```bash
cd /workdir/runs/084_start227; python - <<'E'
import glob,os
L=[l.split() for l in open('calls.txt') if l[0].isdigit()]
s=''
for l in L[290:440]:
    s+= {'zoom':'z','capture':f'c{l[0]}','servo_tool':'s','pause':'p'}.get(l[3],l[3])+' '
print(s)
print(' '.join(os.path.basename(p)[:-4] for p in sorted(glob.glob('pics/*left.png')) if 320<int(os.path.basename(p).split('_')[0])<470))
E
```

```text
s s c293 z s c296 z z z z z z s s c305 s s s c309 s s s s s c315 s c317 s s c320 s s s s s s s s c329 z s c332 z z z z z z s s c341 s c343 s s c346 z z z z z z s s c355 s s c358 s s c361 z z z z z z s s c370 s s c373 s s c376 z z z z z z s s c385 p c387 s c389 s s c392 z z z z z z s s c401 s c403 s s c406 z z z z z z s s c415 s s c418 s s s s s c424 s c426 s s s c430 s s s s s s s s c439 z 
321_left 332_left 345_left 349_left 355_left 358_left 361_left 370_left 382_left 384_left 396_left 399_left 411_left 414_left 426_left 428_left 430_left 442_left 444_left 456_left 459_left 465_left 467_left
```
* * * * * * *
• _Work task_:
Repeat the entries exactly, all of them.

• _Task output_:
```bash
cd /workdir/runs/084_start227; python - <<'E'
import glob,os
L=[l.split() for l in open('calls.txt') if l[0].isdigit()]
s=''
for l in L[290:440]:
    s+= {'zoom':'z','capture':f'c{l[0]}','servo_tool':'s','pause':'p'}.get(l[3],l[3])+' '
print(s)
print(' '.join(os.path.basename(p)[:-4] for p in sorted(glob.glob('pics/*left.png')) if 320<int(os.path.basename(p).split('_')[0])<470))
E
```

```text
s s c293 z s c296 z z z z z z s s c305 s s s c309 s s s s s c315 s c317 s s c320 s s s s s s s s c329 z s c332 z z z z z z s s c341 s c343 s s c346 z z z z z z s s c355 s s c358 s s c361 z z z z z z s s c370 s s c373 s s c376 z z z z z z s s c385 p c387 s c389 s s c392 z z z z z z s s c401 s c403 s s c406 z z z z z z s s c415 s s c418 s s s s s c424 s c426 s s s c430 s s s s s s s s c439 z 
321_left 332_left 345_left 349_left 355_left 358_left 361_left 370_left 382_left 384_left 396_left 399_left 411_left 414_left 426_left 428_left 430_left 442_left 444_left 456_left 459_left 465_left 467_left
```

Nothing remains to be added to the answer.